Том 2. Въезд в Париж
Шрифт:
Мы спустились. На корявых бревнах курил-поплевывал какой-то жигулястый, в матросском тельнике, очень грязном, в сплюснутом картузишке на макушке, рыжевато-веснушчатый, худолицый и скуластый. Он остро метнул в нас глазками и подкрутил верткую ногу под бревно, как хвостик. Пиньков хмуро спросил его, кончил ли штукатурную работу.
– Как это ко-нчил, скоры вы больно на концы! – дерзко сказал веснушчатый, и я заметил, что и руки его в горчичных пятнах, крапчато-пегие, и к тому же еще рябой; зеленоватые, злые глазки, «змеиные», хитро и зло шныряли; верткие его ноги завивались, словно искали спрятаться. – Гулять приехали? – спросил он нагло, сплевывая старательно и видимо интересуясь этим. – Эх, житье господам! А нам, черному народу, одни поглядки.
– Поговорите-ка с ним, первый оратор здесь, самый балабол, – хмуро сказал Пиньков, – а я по хозяйству пройдусь пока. Ну-ка, разговорись, Марчук, просвети барина.
– Я знаю, вы писатели… – лениво сказал Марчук, которого Пиньков называл за глаза Гришкой. – А про чево вы писаете? небось про девок, про всякие пустяки… денежки огребаете. Я писателев зна-ю, у нас на «Потемкине» то-же были писа-тели… одного мы в топке чуть не сожгли, с аль-хеереем… забрали тогда с Афона, в газеты про нас писал. Не альхерей… энтого мы за толстое брюхо
Я покуривал и слушал «первого оратора». Он нес околесицу, и в этой околесице было одно и одно – необъяснимая на всё злость. Спорить с ним, что-то ему доказывать, – было, конечно, бесполезно. Он и сам это чувствовал.
– А чего вы, господин писатель, слушаете да помалкиваете, не можете ничего напротив сказать? не можете? А-а… у нас правда, вот и не можете. А вы скажите одно словечко, а я в опо-ницию всё скажу, докажу! А-а, не мо-жете… Писатели вы, конешно… встихи сочиняете! У нас, в Одесте, энти встихи товаришши сами сочиняли. Я сейчас вам скажу, пропою, глядите…

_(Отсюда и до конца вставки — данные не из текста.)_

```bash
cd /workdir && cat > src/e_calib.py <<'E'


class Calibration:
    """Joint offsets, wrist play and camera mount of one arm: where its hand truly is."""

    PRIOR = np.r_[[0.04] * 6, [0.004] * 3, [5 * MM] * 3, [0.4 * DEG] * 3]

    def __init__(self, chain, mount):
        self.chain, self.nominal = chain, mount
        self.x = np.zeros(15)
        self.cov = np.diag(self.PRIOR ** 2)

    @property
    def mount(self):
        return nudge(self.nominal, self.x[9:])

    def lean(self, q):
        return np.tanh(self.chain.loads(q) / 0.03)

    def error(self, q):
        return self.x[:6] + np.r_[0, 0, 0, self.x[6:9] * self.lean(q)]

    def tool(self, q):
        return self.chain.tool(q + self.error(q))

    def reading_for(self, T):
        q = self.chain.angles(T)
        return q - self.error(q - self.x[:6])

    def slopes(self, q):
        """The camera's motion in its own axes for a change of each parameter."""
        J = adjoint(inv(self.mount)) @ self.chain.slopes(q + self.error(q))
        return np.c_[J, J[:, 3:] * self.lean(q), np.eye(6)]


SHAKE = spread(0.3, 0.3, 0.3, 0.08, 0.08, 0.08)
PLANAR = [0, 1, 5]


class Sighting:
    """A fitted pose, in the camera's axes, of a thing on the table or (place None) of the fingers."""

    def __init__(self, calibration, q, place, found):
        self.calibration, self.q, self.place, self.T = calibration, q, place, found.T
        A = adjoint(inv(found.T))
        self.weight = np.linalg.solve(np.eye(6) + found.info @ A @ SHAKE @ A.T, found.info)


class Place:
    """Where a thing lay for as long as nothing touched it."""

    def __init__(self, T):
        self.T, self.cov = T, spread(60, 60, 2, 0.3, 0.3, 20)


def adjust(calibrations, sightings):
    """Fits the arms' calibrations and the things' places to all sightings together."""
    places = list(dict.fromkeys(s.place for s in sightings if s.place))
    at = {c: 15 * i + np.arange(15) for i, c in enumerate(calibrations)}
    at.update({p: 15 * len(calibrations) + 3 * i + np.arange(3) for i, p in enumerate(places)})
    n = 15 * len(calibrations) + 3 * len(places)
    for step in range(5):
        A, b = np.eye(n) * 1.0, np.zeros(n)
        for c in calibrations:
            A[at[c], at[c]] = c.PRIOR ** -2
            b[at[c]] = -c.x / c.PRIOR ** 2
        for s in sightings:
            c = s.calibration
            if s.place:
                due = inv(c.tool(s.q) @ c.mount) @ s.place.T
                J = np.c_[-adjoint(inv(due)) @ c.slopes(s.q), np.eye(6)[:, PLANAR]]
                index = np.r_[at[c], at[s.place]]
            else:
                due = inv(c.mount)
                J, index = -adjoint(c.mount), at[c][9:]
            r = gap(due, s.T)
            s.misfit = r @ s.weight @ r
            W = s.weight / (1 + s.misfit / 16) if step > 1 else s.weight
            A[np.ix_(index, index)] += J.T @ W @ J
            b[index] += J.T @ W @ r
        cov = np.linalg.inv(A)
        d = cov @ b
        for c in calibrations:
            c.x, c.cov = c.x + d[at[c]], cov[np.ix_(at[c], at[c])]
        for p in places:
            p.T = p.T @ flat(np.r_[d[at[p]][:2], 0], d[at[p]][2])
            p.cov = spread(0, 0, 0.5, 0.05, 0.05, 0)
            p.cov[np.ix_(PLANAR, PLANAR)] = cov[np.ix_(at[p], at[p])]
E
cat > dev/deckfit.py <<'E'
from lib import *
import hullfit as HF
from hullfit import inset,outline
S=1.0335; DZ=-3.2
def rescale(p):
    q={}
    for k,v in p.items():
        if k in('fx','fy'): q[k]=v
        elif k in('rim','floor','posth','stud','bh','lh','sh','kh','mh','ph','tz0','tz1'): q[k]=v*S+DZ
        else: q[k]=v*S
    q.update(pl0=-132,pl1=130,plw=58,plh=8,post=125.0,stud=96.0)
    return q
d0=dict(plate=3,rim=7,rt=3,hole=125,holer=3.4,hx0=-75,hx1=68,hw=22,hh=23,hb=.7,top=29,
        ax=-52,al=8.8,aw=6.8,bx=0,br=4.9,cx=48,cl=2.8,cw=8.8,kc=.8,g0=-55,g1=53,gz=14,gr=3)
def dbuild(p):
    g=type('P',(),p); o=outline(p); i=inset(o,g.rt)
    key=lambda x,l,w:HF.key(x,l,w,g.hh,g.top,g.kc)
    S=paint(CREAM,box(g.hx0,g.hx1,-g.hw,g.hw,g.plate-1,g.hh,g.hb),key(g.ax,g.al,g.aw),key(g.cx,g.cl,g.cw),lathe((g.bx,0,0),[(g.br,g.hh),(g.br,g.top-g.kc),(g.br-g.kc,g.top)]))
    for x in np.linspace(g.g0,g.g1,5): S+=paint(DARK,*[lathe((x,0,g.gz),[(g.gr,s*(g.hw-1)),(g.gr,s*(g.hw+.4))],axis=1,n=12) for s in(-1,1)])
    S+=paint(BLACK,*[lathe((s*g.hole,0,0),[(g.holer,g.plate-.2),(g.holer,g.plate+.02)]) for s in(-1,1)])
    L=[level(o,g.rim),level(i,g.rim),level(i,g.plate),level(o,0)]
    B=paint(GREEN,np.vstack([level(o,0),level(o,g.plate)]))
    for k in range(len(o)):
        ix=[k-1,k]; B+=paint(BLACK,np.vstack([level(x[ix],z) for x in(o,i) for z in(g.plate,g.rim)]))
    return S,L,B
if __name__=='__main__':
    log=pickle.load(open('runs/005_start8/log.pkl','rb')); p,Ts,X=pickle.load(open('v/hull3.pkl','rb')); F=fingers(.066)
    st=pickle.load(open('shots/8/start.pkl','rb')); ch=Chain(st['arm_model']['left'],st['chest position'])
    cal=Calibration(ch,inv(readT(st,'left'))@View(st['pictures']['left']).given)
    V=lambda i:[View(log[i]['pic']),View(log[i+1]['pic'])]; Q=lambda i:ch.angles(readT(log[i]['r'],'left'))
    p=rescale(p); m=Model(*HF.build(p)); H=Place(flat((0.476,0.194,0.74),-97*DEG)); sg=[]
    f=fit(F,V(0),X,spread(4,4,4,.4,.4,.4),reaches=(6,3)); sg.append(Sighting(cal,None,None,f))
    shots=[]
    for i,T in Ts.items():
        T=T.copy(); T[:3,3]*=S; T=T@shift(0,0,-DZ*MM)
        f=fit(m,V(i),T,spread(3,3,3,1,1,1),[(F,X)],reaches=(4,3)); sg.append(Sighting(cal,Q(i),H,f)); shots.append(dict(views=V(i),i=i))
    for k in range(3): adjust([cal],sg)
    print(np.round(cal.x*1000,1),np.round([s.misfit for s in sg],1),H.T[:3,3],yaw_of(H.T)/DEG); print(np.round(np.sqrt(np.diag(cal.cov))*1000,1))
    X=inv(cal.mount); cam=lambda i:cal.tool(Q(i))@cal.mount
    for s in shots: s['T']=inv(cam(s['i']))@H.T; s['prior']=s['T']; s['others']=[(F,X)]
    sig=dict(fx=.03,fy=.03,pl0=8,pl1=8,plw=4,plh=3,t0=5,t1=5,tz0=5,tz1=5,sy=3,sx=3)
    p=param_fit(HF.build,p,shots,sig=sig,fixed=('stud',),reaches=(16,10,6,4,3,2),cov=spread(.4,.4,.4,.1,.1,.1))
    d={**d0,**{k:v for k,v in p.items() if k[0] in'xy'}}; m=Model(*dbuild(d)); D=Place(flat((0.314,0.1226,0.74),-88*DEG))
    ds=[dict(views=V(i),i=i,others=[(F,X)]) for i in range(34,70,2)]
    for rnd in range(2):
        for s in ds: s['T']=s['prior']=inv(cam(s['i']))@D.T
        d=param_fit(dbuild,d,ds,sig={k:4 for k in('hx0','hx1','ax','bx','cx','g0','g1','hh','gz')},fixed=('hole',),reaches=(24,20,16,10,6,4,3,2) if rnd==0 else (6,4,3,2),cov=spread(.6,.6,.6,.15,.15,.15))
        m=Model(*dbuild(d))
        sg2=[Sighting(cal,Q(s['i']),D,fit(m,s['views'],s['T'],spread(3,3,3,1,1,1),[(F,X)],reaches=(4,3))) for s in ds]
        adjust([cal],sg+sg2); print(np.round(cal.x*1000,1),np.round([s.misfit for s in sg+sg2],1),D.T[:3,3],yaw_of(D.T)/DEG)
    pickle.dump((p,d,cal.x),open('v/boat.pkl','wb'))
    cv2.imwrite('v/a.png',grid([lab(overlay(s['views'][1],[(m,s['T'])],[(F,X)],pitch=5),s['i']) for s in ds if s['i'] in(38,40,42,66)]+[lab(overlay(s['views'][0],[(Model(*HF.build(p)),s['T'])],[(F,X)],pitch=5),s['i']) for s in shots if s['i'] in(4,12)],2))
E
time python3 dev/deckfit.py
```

И он мне пропел «встихи», – я их тут же и записал:
Катя с Маничкой купались И заплили далеко, А то во не замечали, Что парАход уж близкО. Вдруг парАход разбежался, Волны с шумом раздались, И две миленьки девчонки Бистро с жизнью рассталИсь.– Сами писатели… – сказал он важно, – усе умеем.
– Так вы и на «Потемкине» были? – спросил я. – Вы, значит, ста-рый революционер.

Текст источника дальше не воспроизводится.